As duas personagens principais, excetuando nos planos iniciais, não estão verdadeiramente juntas ao longo de todo o filme. Notamos, contudo, uma tentativa de se fundirem, por vezes, de um cruzamento dos dois, o que resulta em extensões estranhas dos membros, colocando esta tentativa no plano quase da fantasia. No entanto, o toque não é completamente inexistente; ele existe, e nem sempre os papéis (cuidador/aquele que necessita de cuidado) se mantêm fixos. Contudo, no final, não resta dúvida de que estas personagens já não pertencem a um mesmo plano. A forma como percepcionam os últimos momentos das suas vidas é drasticamente diferente, e parece haver uma dificuldade de compreensão mútua: ela pensa que ele é um louco que a persegue e ele refugia-se no seu livro para não ter que lidar com ela e poder fantasiar com a sua Claire. O que em tempos foi um grande amor é agora, apesar da permanência do carinho e do cuidado, algo distante e indefinido.

O filme, e esta é talvez uma das suas maiores qualidades, não pretende esconder ou aperfeiçoar esta relação, mas sim trazê-la nua e crua. O amor não é um sentimento que permanece constante. Ele apresenta variações: ele evolui, retrocede e metamorfoseia-se. São estas imperfeições que fazem com que seja um sentimento tão forte e bonito. Dario ama Françoise. Françoise ama Dario. Todavia, a vida não se resume a isto: existem circunstâncias, existem outras pessoas, e existem oscilações. E existe, ainda, a perspetiva de cada um, e a forma como cada um sente e age conforme aquilo que sente. 

Vortex, de Gaspar Noé – © Rectangle Productions e Wild Bunch International 

Vortex é um filme que comunica muito através da linguagem plástica e das escolhas estéticas do realizador. A ideia de não pertença/confusão que a personagem feminina parece sentir do início até ao fim do filme é representada, ainda, através dos planos mais aproximados, que apesar de serem mais notórios nesta, também estão presentes do lado masculino. A câmara filma estas personagens muito perto e, consequentemente, apaga o ambiente que as rodeia, contribuindo para uma certa desorientação do próprio espectador que deixa de ter acesso a toda a informação. Esta claustrofobia do plano intensifica a desorientação da personagem feminina e a preocupação da personagem masculina, e revela as dificuldades da velhice e da antecipação da morte.

Pouco tempo depois do filme começar, ouvimos “Mon Amie La Rose”, pela voz doce de Françoise Hardy. Esta canção sobre a mortalidade das flores rima com o tema principal do filme: a morte. E rima, ainda, com a varanda florida do casal. As flores que vemos sobre a varanda terão o mesmo destino da rosa da música que Françoise Hardy canta, e funcionam ainda como metáfora para Dario e Françoise, e para nós espectadores que partilhamos o mesmo destino inevitável. A morte é o vortex deste filme. Um destino inevitável. Um destino imperfeito, tal como a vida.

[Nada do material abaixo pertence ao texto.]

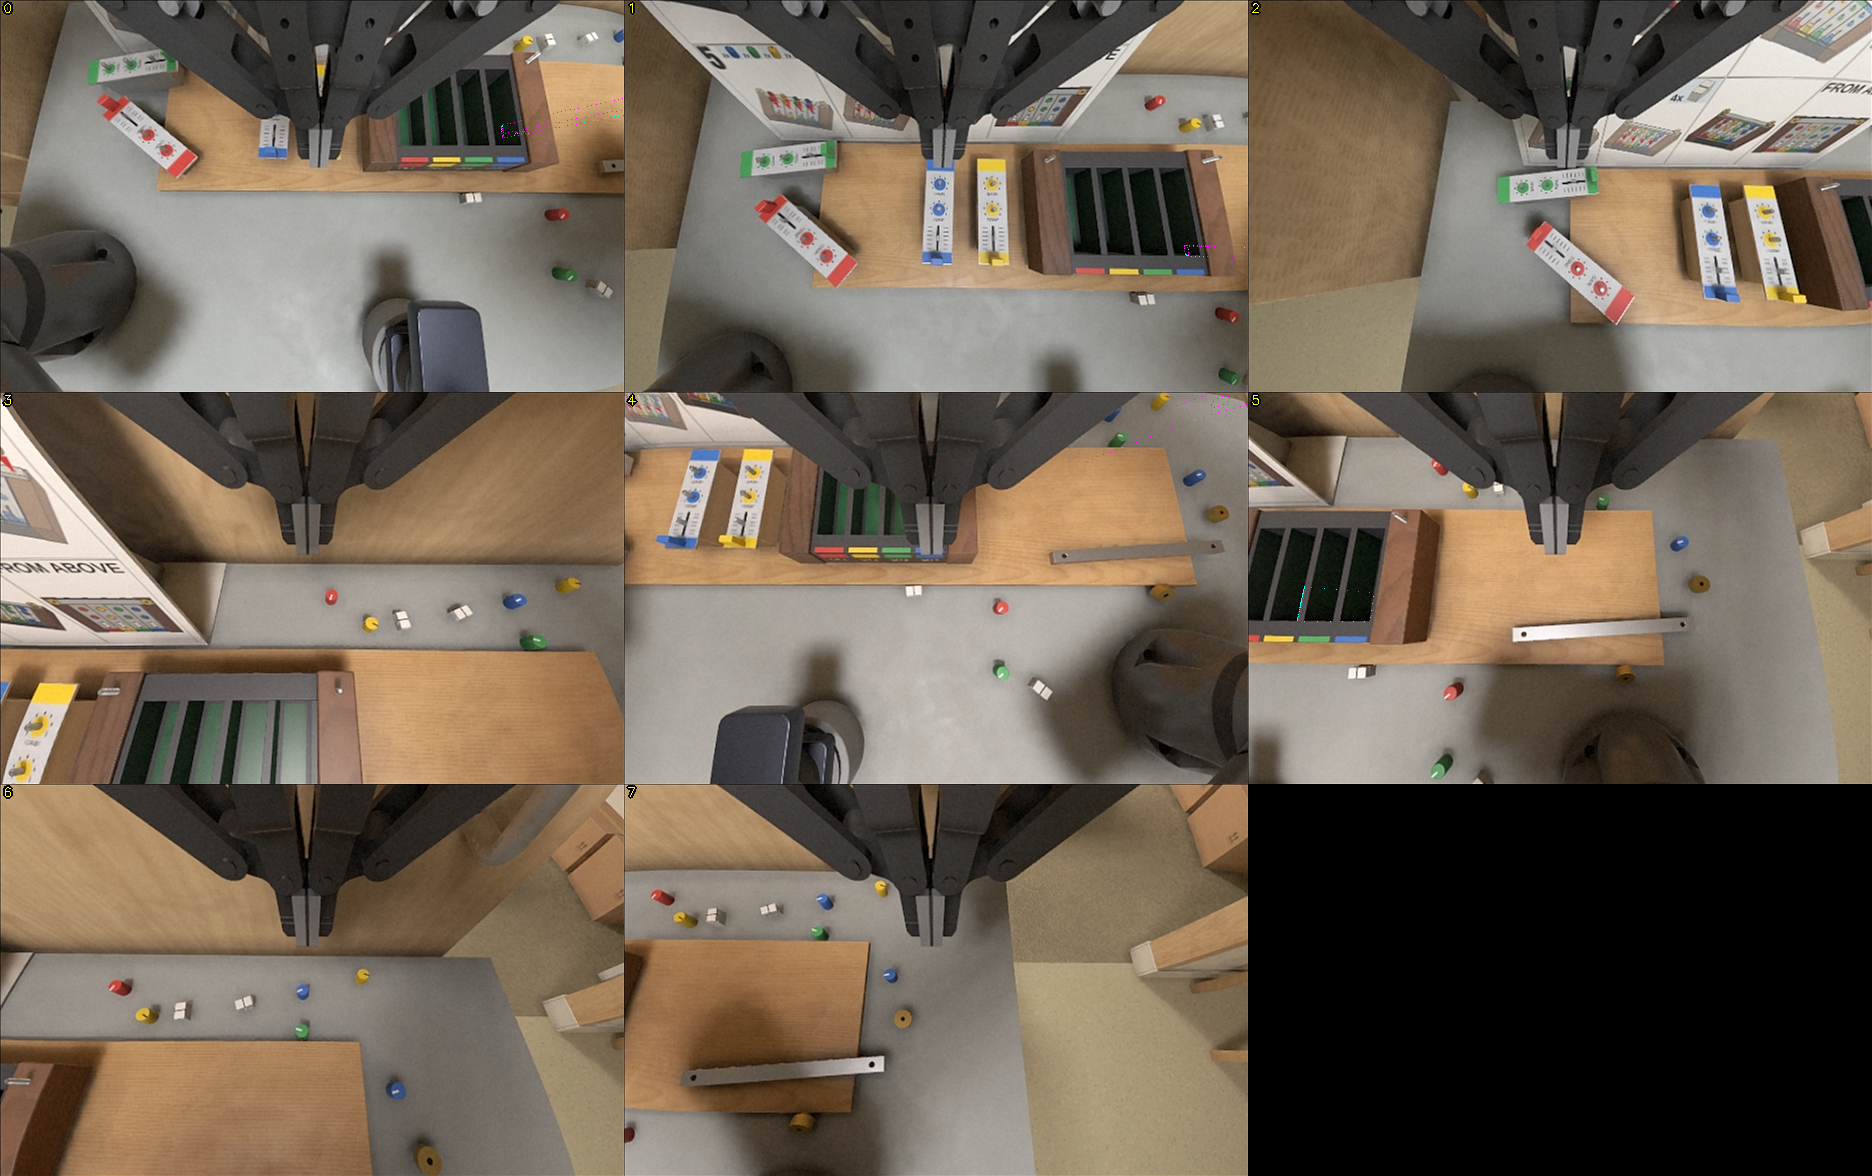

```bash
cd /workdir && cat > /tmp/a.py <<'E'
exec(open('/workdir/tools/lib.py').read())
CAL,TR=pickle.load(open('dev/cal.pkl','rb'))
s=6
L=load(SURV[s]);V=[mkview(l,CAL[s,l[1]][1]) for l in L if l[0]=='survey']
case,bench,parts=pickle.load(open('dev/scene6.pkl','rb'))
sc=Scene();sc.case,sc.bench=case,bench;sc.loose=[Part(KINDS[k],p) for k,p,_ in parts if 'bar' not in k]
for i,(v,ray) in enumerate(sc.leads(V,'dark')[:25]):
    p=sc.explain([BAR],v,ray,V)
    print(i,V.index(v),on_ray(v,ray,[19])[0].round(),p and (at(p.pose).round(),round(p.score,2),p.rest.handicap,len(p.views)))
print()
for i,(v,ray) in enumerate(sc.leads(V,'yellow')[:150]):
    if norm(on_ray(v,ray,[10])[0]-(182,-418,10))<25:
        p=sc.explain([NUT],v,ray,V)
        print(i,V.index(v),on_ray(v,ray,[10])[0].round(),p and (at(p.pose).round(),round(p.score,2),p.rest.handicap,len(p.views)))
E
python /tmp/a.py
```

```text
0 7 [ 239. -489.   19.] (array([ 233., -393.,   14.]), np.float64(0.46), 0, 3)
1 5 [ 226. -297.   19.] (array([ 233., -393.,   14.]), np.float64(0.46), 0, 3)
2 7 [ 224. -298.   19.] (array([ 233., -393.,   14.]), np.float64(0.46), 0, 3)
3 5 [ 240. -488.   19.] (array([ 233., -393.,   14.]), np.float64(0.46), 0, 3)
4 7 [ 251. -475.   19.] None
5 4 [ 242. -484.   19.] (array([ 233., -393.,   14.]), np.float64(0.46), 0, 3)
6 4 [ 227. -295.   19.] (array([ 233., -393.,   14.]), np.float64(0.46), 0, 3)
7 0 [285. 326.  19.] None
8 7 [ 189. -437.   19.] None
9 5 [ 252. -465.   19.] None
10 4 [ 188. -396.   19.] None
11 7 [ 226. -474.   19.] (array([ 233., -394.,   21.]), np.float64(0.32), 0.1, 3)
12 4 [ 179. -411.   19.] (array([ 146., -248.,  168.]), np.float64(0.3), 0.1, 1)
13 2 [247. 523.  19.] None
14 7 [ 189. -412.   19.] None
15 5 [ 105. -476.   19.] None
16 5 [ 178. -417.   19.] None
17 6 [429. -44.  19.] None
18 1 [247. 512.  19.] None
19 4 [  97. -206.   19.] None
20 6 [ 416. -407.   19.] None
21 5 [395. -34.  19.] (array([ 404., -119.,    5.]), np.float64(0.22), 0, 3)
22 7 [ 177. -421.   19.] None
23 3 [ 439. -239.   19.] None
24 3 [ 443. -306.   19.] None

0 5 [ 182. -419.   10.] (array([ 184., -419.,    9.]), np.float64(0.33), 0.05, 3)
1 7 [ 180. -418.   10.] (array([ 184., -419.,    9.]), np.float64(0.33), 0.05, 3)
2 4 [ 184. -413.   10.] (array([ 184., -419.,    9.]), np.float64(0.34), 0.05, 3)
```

Vortex, de Gaspar Noé – © Rectangle Productions e Wild Bunch International 

Gaspar Noé trouxe-nos o seu filme mais introspectivo até agora. Um filme que tem um tom quase documental e que parece tocar no género homemade pela forma e pelo ritmo com que é filmado. “La vie est un rêve, n’est-ce pas?/ Oui, un rêve dans un rêve.” (“A vida é um sonho, não é?/ Sim, um sonho dentro de um sonho.”), o filme inicia com este diálogo e faz uso dele para desconstruir algumas das suas ideias principais. É esta referência que estabelece a ponte para o tema do cinema e para o livro que o protagonista masculino escreve: sobre sonhos e cinema. Dario afirma que estar dentro de uma sala de cinema é em si um sonho, é como entrar no mundo dos sonhos. Noé parece alertar aqui para a linha ténue entre realidade e ficção, naquele que é o seu jeito de fazer cinema falar sobre cinema, e colocar cinema no plano do real assim como no plano dos sonhos. 

A bela sequência de fotografias que fecha o filme parece contribuir também para essa divagação: o deambular entre a realidade e a ficção, a vida e o sonho, o cinema e a vida. Vortex perturba até o espectador menos sensível, e é daqueles filmes que fica connosco durante muito, muito tempo. 

Vortex, de Gaspar Noé – © Rectangle Productions e Wild Bunch International

Inês Moreira

[Foto em destaque: Vortex, de Gaspar Noé – © Rectangle Productions e Wild Bunch International]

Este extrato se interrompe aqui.